それは、白い部屋だった。無機質な壁と、中央に置かれた一脚の椅子。そこに、あの銀髪の女が座っていた。
彼女は、カメラを真っ直ぐに見つめ、感情のない声で告げた。
『リメモリア管理チームの皆様へ。デリーターの無力化、確認しました。あなた方の能力は、予想以上でした』
女の唇が、冷たく微笑む。
『しかし、これは序章に過ぎません。私たち管理局の真の目的は、個別の記憶システムの破壊ではありません。私たちが目指すのは——』
画面が一瞬ブラックアウトし、再び映った時、女の背後に巨大な構造物が映し出されていた。
それは、無数のサーバーが積み重なった、塔のような建造物。その規模は、リメモリア全体の何倍にも及ぶように見えた。

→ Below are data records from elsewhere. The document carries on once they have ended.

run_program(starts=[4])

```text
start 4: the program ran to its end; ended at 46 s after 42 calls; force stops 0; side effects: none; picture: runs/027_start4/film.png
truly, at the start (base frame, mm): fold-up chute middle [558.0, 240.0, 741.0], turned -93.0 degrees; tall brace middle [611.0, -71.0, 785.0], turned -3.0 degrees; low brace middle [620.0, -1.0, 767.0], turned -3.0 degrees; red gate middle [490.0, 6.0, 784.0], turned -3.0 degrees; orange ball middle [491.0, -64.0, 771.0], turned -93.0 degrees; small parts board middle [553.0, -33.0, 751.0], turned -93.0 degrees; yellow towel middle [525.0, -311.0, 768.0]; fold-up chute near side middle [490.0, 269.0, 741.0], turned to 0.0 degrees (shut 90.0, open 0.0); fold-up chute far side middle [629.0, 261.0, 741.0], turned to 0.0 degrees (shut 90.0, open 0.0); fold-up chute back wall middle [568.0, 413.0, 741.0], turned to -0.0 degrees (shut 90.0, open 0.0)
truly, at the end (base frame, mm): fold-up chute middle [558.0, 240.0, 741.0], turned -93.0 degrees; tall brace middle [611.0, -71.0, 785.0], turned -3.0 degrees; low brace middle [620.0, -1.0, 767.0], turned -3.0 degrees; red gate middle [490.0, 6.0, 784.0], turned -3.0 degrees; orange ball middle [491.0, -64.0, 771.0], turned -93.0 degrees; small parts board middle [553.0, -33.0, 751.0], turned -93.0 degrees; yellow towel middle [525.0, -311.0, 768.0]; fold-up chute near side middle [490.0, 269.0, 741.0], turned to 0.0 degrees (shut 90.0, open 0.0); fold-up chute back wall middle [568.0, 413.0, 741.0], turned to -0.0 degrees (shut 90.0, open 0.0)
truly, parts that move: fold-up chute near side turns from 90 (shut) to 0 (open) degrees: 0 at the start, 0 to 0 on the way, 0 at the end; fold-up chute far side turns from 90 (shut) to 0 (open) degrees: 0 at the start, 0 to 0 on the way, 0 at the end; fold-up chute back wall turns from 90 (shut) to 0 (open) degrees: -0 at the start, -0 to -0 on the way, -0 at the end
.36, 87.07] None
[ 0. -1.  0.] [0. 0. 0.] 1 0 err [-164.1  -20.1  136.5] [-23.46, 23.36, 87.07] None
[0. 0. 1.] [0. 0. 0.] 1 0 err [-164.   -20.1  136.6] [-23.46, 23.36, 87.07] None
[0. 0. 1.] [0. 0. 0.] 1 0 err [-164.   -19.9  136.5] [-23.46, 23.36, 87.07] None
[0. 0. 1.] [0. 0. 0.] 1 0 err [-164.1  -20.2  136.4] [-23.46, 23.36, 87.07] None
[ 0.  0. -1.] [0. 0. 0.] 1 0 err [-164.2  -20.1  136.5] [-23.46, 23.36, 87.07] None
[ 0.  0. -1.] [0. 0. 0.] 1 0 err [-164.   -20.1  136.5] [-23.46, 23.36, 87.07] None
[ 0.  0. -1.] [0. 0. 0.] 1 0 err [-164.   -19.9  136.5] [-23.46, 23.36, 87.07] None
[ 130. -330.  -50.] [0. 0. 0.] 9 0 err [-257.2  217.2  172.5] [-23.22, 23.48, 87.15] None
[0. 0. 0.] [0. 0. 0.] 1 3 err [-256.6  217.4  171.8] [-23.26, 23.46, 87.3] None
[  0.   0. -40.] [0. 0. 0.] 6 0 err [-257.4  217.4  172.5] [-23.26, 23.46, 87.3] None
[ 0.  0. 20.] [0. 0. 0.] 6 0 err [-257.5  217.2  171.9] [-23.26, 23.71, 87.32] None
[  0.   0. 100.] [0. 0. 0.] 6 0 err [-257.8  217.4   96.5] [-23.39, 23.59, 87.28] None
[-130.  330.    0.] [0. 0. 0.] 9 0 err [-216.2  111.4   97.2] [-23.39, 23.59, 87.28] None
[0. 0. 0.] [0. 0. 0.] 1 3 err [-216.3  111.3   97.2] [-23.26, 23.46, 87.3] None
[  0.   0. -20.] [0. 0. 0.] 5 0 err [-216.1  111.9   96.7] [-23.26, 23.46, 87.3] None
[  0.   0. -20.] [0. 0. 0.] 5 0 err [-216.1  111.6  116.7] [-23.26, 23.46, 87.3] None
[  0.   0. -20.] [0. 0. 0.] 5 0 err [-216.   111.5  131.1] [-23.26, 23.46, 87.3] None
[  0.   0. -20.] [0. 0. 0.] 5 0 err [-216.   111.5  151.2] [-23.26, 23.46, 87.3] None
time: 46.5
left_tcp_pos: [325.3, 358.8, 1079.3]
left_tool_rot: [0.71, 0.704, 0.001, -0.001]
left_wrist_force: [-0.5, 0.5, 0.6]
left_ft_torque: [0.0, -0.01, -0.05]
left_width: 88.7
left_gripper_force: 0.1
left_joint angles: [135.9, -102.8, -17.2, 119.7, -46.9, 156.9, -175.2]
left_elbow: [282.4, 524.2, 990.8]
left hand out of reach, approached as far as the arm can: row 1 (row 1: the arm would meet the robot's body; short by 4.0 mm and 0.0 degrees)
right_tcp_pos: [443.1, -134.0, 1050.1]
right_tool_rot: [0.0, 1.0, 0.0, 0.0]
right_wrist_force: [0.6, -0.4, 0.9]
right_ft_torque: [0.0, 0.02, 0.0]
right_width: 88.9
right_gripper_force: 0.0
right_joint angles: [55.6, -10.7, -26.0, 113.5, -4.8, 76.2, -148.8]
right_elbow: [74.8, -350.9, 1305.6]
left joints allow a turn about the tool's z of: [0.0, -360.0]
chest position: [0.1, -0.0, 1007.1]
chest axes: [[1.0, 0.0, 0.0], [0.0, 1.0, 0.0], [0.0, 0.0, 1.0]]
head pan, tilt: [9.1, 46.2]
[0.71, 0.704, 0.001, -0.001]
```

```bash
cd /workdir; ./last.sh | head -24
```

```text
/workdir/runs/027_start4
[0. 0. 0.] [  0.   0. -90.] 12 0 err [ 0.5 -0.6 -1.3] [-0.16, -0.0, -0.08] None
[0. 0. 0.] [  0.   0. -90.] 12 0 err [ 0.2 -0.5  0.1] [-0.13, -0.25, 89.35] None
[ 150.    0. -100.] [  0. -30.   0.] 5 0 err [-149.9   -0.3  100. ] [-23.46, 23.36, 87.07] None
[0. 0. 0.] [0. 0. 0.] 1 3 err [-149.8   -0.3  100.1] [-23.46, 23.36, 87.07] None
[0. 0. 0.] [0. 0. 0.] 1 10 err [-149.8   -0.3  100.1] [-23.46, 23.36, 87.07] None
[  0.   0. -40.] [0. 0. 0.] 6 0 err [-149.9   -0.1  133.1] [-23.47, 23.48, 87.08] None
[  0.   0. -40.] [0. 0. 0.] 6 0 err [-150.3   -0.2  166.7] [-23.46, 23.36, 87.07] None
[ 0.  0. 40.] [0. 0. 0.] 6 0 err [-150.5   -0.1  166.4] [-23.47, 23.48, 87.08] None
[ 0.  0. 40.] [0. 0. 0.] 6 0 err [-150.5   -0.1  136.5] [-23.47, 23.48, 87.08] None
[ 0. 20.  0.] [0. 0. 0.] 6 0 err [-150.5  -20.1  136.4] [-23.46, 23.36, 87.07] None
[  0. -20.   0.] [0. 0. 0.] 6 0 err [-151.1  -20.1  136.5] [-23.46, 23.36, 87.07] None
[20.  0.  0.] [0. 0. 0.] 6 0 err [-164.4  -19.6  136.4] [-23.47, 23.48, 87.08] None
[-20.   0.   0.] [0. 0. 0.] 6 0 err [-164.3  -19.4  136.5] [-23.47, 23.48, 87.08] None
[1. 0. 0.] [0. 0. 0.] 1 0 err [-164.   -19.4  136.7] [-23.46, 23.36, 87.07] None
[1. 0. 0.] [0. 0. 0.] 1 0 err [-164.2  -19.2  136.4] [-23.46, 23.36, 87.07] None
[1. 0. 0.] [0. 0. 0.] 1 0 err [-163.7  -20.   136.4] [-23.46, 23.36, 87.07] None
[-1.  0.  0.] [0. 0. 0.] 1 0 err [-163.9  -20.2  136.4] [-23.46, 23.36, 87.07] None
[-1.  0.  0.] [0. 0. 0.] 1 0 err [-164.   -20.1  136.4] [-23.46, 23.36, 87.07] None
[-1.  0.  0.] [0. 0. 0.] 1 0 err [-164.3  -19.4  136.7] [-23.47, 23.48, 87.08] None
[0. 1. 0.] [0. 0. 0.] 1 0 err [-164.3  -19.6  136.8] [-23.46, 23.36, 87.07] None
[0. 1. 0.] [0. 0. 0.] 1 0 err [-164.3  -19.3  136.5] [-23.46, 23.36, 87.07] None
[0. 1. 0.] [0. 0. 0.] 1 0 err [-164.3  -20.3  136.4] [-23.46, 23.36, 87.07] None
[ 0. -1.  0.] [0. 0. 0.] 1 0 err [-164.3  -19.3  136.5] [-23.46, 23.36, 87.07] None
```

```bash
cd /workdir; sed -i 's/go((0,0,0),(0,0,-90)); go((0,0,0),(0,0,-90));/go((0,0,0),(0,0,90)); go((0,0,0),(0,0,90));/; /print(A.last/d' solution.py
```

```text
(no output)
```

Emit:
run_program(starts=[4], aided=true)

『——全世界の記憶を統合する、究極のシステム。"アーカイブ・ゼロ"の完成です』
イツキの背筋に、冷たいものが走った。
『プロジェクト・レムリアは、その実験の一つに過ぎませんでした。あなた方が育てた四つの記憶核は、まもなく私たちが回収します。そして、アーカイブ・ゼロの最終ピースとして組み込まれるでしょう』
女の瞳が、画面越しにイツキを捉えた。
『イツキ・クロサワ。あなたは選ばれました。四つの核と同調できる唯一の存在として。三日後、私たちが迎えに参ります。抵抗は無意味です。なぜなら——』
女が立ち上がり、窓の外を指し示す。
その先には、夕暮れの空に浮かぶ、巨大な飛行要塞が映っていた。
『——私たちは、既にあなた方の街の上空にいるのですから』
映像が途切れた。
静寂が、ブリッジを支配する。
タクミが、窓の外を見上げた。夕焼けに染まる空の彼方、薄い雲の切れ間に、確かに巨大な影が浮かんでいた。
「冗談、だろ……」
カナが、絶望の色を浮かべる。
ユキナは、冷静さを保とうとしながらも、その声は震えていた。
「アーカイブ・ゼロ……まさか、あの伝説のプロジェクトが本当に動いていたなんて……」
イツキは、自分の胸に手を当てた。そこから、四つの光の鼓動が感じられる。
ルナ、アネモ、ノア、そして新たに生まれた封印の星。
彼女たちは、イツキの中で静かに囁いていた。
〈怖がらないで、イツキ〉
〈私たちは、あなたと一緒にいる〉
〈何が来ても、負けない〉
イツキは、拳を握りしめた。
「三日か……なら、三日で準備する」
「準備って、何をする気だ!?」タクミが叫ぶ。
イツキは、仲間たちを見渡し、静かに告げた。
「俺たちだけじゃ、勝てない。だから——街全体に、真実を伝える。リメモリアの本当の姿を。そして、みんなの力を借りる」
ユキナが目を見開く。
「街の人々に、記憶システムの真実を公開するつもり? パニックになるわ!」
「パニックになっても、何も知らないままよりはマシだ」イツキは、決意を固めた表情で答えた。「俺たちが守ってきたこの街は、俺たちだけのものじゃない。ここに住む全員のものだ。だから、戦うなら、全員で戦う」
カナが、イツキの肩に手を置いた。
「……わかった。協力する」
タクミも頷く。
「やってやろうぜ。どうせ、ここまで来たら引き返せねぇ」
四人は、それぞれの役割を確認し、動き出した。
三日後、管理局が来る。
その時までに、リメモリアは、全く新しい姿へと進化しているだろう。
窓の外、五つの星が、決意を秘めたように輝いていた。